How is The Sixth Extinction different from previous events?
The current mass extinction is caused by humans.
At first glance, the physically caused extinction events of the past might seem to have little or nothing to tell us about the current Sixth Extinction, which is a patently human-caused event. For there is little doubt that humans are the direct cause of ecosystem stress and species destruction in the modern world through such activities as:
-transformation of the landscape
-overexploitation of species
-pollution
-the introduction of alien species
And, because Homo sapiens is clearly a species of animal (however behaviorally and ecologically peculiar an animal), the Sixth Extinction would seem to be the first recorded global extinction event that has a biotic, rather than a physical, cause.
We are bringing about massive changes in the environment.
Yet, upon further reflection, human impact on the planet is a direct analogue of the Cretaceous cometary collision. Sixty-five million years ago that extraterrestrial impact — through its sheer explosive power, followed immediately by its injections of so much debris into the upper reaches of the atmosphere that global temperatures plummeted and, most critically, photosynthesis was severely inhibited — wreaked havoc on the living systems of Earth. That is precisely what human beings are doing to the planet right now: humans are causing vast physical changes on the planet.
What is the Sixth Extinction?
We can divide the Sixth Extinction into two discrete phases:
-Phase One began when the first modern humans began to disperse to different parts of the world about 100,000 years ago.
-Phase Two began about 10,000 years ago when humans turned to agriculture.
Humans began disrupting the environment as soon as they appeared on Earth.
The first phase began shortly after Homo sapiens evolved in Africa and the anatomically modern humans began migrating out of Africa and spreading throughout the world. Humans reached the middle east 90,000 years ago. They were in Europe starting around 40,000 years ago. Neanderthals, who had long lived in Europe, survived our arrival for less than 10,000 years, but then abruptly disappeared — victims, according to many paleoanthropologists, of our arrival through outright warfare or the more subtle, though potentially no less devastating effects, of being on the losing side of ecological competition.
Everywhere, shortly after modern humans arrived, many (especially, though by no means exclusively, the larger) native species typically became extinct. Humans were like bulls in a China shop:
-They disrupted ecosystems by overhunting game species, which never experienced contact with humans before.
-And perhaps they spread microbial disease-causing organisms as well.
The fossil record attests to human destruction of ecosystems:
-Wherever early humans migrated, other species became extinct.

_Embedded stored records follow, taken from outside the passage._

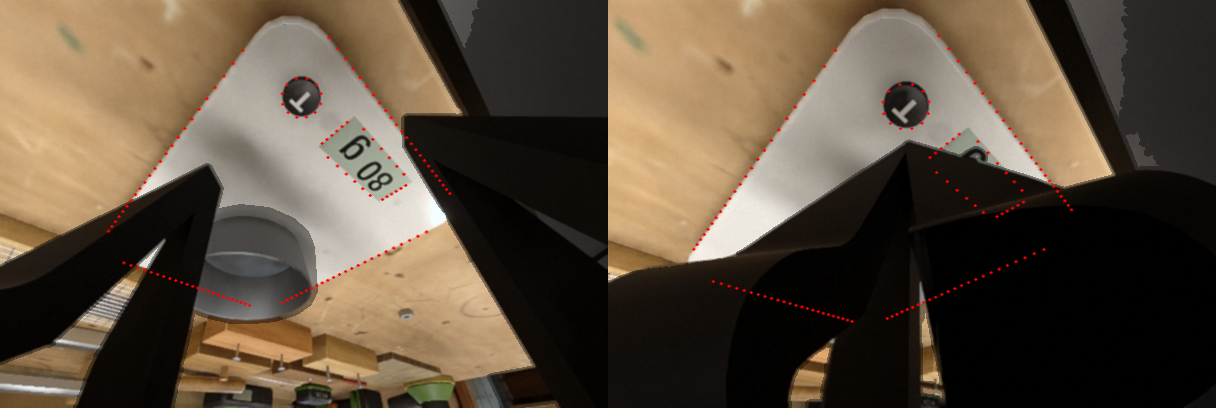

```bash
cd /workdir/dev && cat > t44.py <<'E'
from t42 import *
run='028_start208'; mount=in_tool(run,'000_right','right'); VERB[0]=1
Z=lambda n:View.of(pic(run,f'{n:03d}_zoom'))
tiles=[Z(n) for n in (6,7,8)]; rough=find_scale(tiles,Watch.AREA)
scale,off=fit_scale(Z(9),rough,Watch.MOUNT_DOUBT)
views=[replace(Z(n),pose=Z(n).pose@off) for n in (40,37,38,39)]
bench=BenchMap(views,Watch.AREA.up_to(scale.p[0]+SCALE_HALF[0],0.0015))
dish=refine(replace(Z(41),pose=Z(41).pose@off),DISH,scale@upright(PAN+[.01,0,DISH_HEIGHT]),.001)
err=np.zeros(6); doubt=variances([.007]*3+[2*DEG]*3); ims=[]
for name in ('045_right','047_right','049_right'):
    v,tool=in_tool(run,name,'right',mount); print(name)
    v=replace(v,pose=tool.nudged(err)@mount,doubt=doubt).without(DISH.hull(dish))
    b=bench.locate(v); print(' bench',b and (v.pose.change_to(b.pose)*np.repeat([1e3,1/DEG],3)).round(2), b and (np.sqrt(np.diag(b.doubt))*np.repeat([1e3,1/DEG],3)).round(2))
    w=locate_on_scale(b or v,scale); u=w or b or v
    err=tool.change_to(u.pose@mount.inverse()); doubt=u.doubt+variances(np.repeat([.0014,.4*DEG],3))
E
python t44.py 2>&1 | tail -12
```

-Humans arrived in large numbers in North America roughly 12,500 years ago-and sites revealing the butchering of mammoths, mastodons and extinct buffalo are well documented throughout the continent. The demise of the bulk of the La Brea tar pit Pleistocene fauna coincided with our arrival.
-The Caribbean lost several of its larger species when humans arrived some 8000 years ago.
-Extinction struck elements of the Australian megafauna much earlier-when humans arrived some 40,000 years ago. Madagascar-something of an anomaly, as humans only arrived there two thousand years ago-also fits the pattern well: the larger species (elephant birds, a species of hippo, plus larger lemurs) rapidly disappeared soon after humans arrived.
Indeed, only in places where earlier hominid species had lived (Africa, of course, but also most of Europe and Asia) did the fauna, already adapted to hominid presence, survive the first wave of the Sixth Extinction pretty much intact. The rest of the world’s species, which had never before encountered hominids in their local ecosystems, were as naively unwary as all but the most recently arrived species (such as Vermilion Flycatchers) of the Galapagos Islands remain to this day.
Why does the Sixth Extinction continue?
The invention of agriculture accelerated the pace of the Sixth Extinction.
Phase two of the Sixth Extinction began around 10,000 years ago with the invention of agriculture-perhaps first in the Natufian culture of the Middle East. Agriculture appears to have been invented several different times in various different places, and has, in the intervening years, spread around the entire globe.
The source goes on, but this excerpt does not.